Capitã da PM é encontrada morta em BH; marido, também policial militar, é preso em flagrante

A capitã da Polícia Militar de Minas Gerais Michele Leão Azevedo foi encontrada morta na noite de segunda-feira (20), em Belo Horizonte. O principal suspeito é o marido da vítima, o sargento Eduardo Abner Pereira de Oliveira, que foi preso em flagrante após levá-la já sem sinais de vida ao Hospital Odilon Behrens.
Segundo a equipe médica que realizou o atendimento, Michele apresentava quadro de assistolia, compatível com parada cardiorrespiratória ocorrida horas antes da chegada à unidade de saúde. Os profissionais constataram diversas lesões pelo corpo, incluindo traumatismo craniano, ferimentos nas pernas, hematomas, marcas lineares semelhantes a chicotadas e um profundo corte na região frontal da cabeça.

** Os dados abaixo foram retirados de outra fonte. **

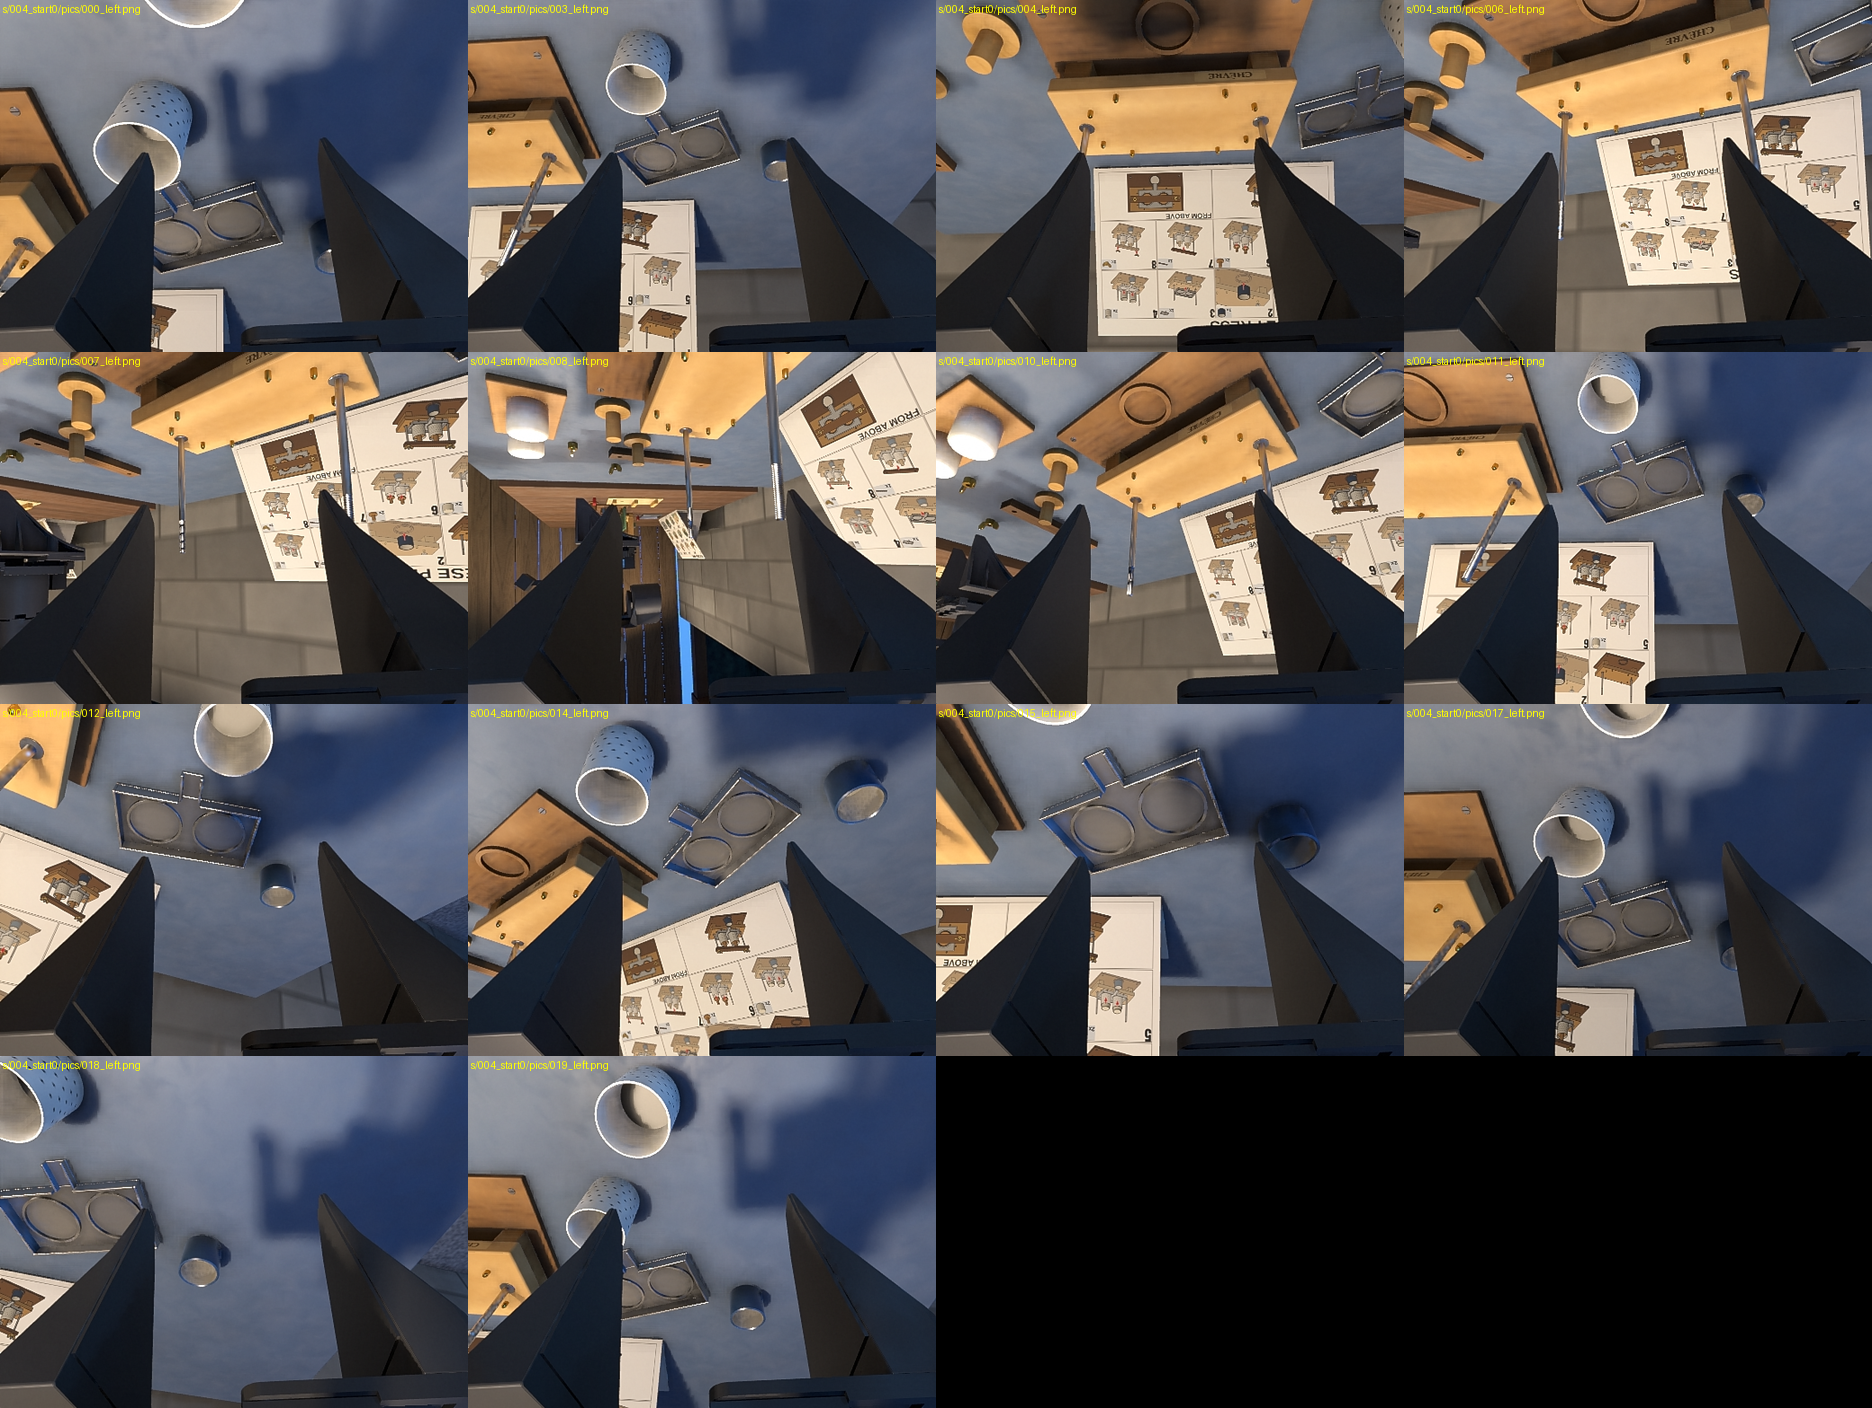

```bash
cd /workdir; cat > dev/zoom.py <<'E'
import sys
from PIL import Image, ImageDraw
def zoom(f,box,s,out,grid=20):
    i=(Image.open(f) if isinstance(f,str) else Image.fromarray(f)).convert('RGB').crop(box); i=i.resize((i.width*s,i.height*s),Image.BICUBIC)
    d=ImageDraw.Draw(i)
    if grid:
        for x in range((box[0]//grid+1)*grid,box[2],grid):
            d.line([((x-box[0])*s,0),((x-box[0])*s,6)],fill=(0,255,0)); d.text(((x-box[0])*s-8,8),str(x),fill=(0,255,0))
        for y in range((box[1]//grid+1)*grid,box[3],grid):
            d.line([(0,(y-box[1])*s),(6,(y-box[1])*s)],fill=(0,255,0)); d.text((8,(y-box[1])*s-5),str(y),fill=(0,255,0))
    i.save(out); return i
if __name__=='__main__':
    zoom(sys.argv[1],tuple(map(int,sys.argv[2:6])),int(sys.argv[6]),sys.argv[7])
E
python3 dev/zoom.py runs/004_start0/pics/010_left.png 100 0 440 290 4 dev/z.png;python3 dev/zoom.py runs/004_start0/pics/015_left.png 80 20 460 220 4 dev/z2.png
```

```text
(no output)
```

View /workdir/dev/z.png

Ainda conforme os médicos, pelas características observadas, a morte teria ocorrido entre quatro e seis horas antes de a vítima ser levada ao hospital.
Versão apresentada pelo sargento
Em depoimento à polícia, Eduardo Abner afirmou que o casal realizou uma confraternização em casa na noite anterior, durante a qual houve consumo de bebidas alcoólicas e comprimidos de ecstasy.
Segundo o militar, após a saída dos convidados, ele e Michele mantiveram relações sexuais consensuais envolvendo práticas de dominação e agressões físicas.
O sargento relatou ainda que, por volta do meio-dia do dia seguinte, a capitã teria caído da escada, sofrendo um corte na cabeça e outros ferimentos. Ele afirmou que prestou os primeiros socorros, deu banho na esposa, conteve o sangramento e a colocou para descansar.
De acordo com o depoimento, Michele teria recusado atendimento médico por sentir constrangimento em razão do consumo de drogas.
Eduardo declarou que os dois dormiram durante a tarde e que, ao acordar por volta das 21h, percebeu que a esposa não respondia aos estímulos. Em seguida, decidiu levá-la ao Hospital Odilon Behrens, onde a morte foi confirmada.
Ecstasy foi encontrado no hospital
O boletim de ocorrência aponta que, enquanto estava no hospital, o sargento descartou uma pequena caixa metálica em uma lixeira de um dos banheiros da unidade.
Policiais localizaram no recipiente comprimidos com características semelhantes ao ecstasy. O próprio Eduardo confirmou ter jogado o material no lixo. A substância foi apreendida e encaminhada para perícia.
Família relata histórico de relacionamento abusivo
A mãe da capitã afirmou à polícia que considerava o relacionamento da filha abusivo e marcado por controle psicológico. Segundo ela, o casal vivia um ciclo de separações e reconciliações nos últimos anos.
Ela contou que havia combinado um encontro com Michele no dia da morte, mas recebeu apenas uma ligação da filha informando que não poderia comparecer. Depois disso, enviou diversas mensagens ao longo do dia, sem obter resposta.
Ainda conforme o boletim de ocorrência, a mãe afirmou que só passou a desconfiar do uso de drogas pela filha após o início do relacionamento com o sargento. Ela também relatou que foi informada pela outra filha de que Michele considerava Eduardo uma pessoa narcisista, tentava encerrar o relacionamento e que, em uma discussão anterior, ele teria chegado a ameaçá-la com uma faca.
Investigação
O caso é investigado pela Polícia Civil de Minas Gerais, que aguarda os laudos periciais para esclarecer a dinâmica da morte e determinar se houve crime. O sargento permanece preso, enquanto as investigações seguem em andamento para apurar as circunstâncias do ocorrido.